Becoming Eve is an intensely beautiful and tragic coming-of-age story that weaves together timely commentary on faith and religiosity, gender politics, and the search for meaning among disparate cultures. This was my third show working with Arnulfo Maldonado, whose design similarly wove together a synagogue, community center, classroom, and apartment into one multi-faceted set.
Like Curse of the Starving Class, the volume of set dressing for Eve was immense. All 24 shelves of the upstage bookshelves needed to be brimming with hardcovers, and books found there way into almost every corner of the set throughout our tech process. While a couple of these pieces ended up being cut during preview rehearsals, tech found me designing and fabricating three unique rolling utility tables, each with their own dressing and practical light. As a result, I worked with closely with electricians during my time on Eve.
In addition to a massive props package, Eve featured puppets that “aged” over the course of the show, as they represented our protagonist, Chava, in her male body before she transitioned. Working with puppet designer Amanda Villalobos and her team was a highlight of this process: many of my props interacted intimately with Amanda’s puppets and the puppeteers, and we maintained clear and steady communication amid a torrent of notes and changes during tech.

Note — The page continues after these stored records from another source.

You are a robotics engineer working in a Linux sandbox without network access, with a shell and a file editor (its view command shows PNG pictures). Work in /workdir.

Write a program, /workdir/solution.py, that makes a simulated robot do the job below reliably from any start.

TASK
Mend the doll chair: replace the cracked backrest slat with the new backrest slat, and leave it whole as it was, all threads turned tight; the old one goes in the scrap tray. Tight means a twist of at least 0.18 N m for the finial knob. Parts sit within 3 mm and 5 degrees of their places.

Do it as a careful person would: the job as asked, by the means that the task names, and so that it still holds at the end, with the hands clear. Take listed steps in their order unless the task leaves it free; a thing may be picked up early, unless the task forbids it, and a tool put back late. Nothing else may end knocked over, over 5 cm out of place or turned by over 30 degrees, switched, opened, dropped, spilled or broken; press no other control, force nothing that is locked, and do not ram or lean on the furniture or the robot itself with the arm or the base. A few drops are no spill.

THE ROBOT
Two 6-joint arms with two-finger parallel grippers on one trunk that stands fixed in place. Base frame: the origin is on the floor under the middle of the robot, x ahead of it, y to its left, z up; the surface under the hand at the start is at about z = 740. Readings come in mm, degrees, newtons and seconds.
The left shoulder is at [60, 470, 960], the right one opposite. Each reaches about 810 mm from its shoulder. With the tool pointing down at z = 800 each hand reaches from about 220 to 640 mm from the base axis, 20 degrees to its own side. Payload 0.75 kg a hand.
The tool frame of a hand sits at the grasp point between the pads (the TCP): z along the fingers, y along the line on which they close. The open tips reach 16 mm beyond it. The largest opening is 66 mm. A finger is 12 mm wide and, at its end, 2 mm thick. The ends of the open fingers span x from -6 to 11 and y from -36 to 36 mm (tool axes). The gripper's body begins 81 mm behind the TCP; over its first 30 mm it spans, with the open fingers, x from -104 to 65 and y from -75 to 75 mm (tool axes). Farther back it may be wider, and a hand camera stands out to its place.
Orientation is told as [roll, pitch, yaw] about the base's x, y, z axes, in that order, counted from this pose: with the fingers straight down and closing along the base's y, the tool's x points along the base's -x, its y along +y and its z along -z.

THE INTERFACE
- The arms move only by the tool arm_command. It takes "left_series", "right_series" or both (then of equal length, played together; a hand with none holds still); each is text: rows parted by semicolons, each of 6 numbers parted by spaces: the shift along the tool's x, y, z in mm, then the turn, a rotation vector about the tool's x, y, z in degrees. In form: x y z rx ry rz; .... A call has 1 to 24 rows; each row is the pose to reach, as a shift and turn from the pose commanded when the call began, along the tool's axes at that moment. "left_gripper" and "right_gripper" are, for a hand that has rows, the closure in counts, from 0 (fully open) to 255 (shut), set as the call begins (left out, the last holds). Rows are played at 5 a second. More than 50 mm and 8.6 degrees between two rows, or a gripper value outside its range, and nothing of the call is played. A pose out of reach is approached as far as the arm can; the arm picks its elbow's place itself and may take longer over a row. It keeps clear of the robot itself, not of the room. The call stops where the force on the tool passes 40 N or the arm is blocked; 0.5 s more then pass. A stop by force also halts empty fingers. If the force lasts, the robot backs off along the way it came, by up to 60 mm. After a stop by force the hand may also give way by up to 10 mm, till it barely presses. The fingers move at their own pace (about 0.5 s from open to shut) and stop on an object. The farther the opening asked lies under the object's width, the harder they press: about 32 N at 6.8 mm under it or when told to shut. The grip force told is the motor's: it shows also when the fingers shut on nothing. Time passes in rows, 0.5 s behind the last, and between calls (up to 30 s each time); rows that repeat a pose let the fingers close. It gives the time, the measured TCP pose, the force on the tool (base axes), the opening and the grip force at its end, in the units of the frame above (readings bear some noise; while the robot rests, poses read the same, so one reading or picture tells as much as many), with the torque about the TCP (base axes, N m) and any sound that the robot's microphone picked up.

The most fun and challenging props projects included: fabricating practical Torah scrolls complete with custom-sewn velvet covers, fabricating practical tefillin, fabricating two kinds of Kosher cookies and a fake challah loaf, sourcing and distressing 20+ stacking chairs, correcting a pair of misfired CNC panels within 72 hours, swaddling an eerily realistic prop baby, and 3D printing a ner tamid lamp among many, many other small scenic motifs.